Beyond Hussein, more crucial Mideast changes?

A cascade of other momentous leadership shifts could soon put regionalorder in question

Political change came to Jordan at a dizzying pace over the past three weeks. It is hard to imagine a Middle East without King Hussein - and surprising still that long-serving Crown Prince Hassan did not, after all, succeed him.

But even as Middle Easterners try to figure the implications of King Abdullah II's abrupt succession to power, they also foresee a cascade of other momentous leadership changes throughout their region.

These changes may put into question a regional order which has relied to a dangerous degree on one-man rule. They also raise valid questions about the legitimacy and stability of one-man rule in an era of modern communications and modern demands for popular participation in determining these nations' policies.

In Saudi Arabia, King Fahd is aging and in very poor health. He is unlikely to demote his half-brother Abdullah from his long-held position as crown prince - indeed, Abdullah has been carrying most of the burdens of leadership for many months now. But Abdullah is not much younger than Fahd, and the question of who will be next in line after them is a tough one. Several other sons of nation-founder King Abdul-Aziz are thought to want the throne. But at some stage, it should pass to a new generation. The question then is, whose sons will have the stronger claim? Can the extended council of Al-Saud family princes, which has decided such issues in the past, decide this one too?

Egypt and the Palestinians both face acute succession issues with aging leaders who have not named successors.

Egypt's President Hosni Mubarak has resisted all urgings that he name a deputy president, though the value of that move was shown during the republic's two previous successions, which occurred quite smoothly.

Palestinian leader Yasser Arafat has led his people for 30 years. He used to have a formal deputy, Jihad al-Wazir. But Mr. Wazir was killed by the Israelis in 1988, and Mr. Arafat hasn't named a vice president - though his health has deteriorated rapidly and visibly over recent months.

All of those leaders are more than 70 years old. In Syria, President Hafez al-Asad has battled ill-health for many years. Back in 1983, when he was thought to be on his deathbed, an ugly battle between different military claimants to his palace raged through Damascus. He survived, and the generals had their forces reorganized. Then, though Syria is a republic, the president groomed his son, Basil, to succeed him. But Basil had a fatal car accident in 1994, and it is uncertain whether a younger son, Bashar, can win the political loyalty he would need.

Among the one-man regimes in the region, Iraq and Libya stand out for having relatively younger leaders who are not known to have any serious health problems. Iran also has a relatively youthful leader, the reform-minded President Mohamad Khatami. Though Mr. Khatami doesn't always get his way, the present Iranian system has many politically robust elements, including a lively and somewhat empowered parliament.

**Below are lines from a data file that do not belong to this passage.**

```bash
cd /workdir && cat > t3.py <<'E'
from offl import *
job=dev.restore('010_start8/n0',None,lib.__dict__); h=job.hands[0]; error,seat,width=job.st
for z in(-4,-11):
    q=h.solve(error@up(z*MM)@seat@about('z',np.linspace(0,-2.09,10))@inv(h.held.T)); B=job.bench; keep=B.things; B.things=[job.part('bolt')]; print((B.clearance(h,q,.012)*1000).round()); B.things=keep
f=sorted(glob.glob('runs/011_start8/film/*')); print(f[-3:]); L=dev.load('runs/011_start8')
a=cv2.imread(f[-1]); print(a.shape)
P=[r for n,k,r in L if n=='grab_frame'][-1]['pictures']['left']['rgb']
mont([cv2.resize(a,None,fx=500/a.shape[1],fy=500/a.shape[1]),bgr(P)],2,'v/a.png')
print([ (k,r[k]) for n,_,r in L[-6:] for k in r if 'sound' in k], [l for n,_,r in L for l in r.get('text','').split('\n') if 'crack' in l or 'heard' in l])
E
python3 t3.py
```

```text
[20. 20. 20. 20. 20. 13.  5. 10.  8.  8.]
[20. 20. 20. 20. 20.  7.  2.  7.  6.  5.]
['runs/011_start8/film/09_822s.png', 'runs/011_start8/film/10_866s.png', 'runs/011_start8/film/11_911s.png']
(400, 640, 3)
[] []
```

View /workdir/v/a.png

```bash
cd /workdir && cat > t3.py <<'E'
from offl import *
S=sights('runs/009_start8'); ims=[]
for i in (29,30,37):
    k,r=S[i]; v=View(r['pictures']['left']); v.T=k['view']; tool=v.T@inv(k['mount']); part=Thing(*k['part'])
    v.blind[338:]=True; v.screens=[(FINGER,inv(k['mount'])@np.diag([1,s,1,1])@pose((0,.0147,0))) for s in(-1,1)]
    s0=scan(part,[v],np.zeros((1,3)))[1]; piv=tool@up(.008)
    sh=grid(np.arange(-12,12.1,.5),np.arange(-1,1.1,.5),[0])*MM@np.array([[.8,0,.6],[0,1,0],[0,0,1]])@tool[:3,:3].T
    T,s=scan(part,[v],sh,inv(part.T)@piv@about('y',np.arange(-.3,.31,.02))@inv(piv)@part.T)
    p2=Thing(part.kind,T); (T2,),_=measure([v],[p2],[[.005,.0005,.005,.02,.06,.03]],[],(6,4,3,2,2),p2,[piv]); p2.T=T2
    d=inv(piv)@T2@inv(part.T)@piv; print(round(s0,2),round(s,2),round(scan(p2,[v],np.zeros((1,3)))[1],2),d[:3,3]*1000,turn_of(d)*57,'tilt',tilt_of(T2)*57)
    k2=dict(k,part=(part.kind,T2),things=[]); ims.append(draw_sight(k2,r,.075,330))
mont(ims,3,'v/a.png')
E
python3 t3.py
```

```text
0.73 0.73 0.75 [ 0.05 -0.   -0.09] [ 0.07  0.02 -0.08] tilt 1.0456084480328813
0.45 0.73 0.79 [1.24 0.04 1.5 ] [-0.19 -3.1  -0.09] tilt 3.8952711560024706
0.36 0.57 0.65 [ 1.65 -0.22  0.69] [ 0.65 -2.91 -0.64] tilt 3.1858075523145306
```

Elsewhere in the Middle East, parliamentary successions will bring their own uncertainties in the months ahead.

Israel will hold crucial elections this spring, in which Prime Minister Benjamin Netanyahu will be challenged in the direct election for his post by two respected former generals - Labor Party head Ehud Barak and Yitzhak Mordechai, who defected from Mr. Netanyahu's Cabinet to lead a new centrist party. The field will also likely include one or more virulent right-wingers. As in Israel's 1996 election, the outcome will prove fateful for peace efforts throughout the region. And as in the run-up to nearly every Israeli election since 1981, the incumbent may feel tempted to launch a big, vote-winning escalation against poor old Lebanon.

Turkey and Algeria will also be holding elections soon. In both countries, the military still holds the upper hand.

But these elections may help open up much-needed political space in the two countries. Alternatively, either might be accompanied by an escalation of existing political violence.

The funerals of major political leaders are sad affairs. But they also provide many important opportunities in modern political life: for national spectacle, for demonstrations of political loyalty, for discreet top-leader contacts - and, also, for a sober reassessment of political realities.

One of the realities in the Middle East today is that a number of regional leaders present or represented at Hussein's funeral may not be on the political scene for very much longer.

Are the political arrangements inside each country, and those so slowly and partially built among previously warring parties, robust enough to withstand these changes? The coming years will tell.

*Helena Cobban writes on foreign affairs from Charlottesville, Va.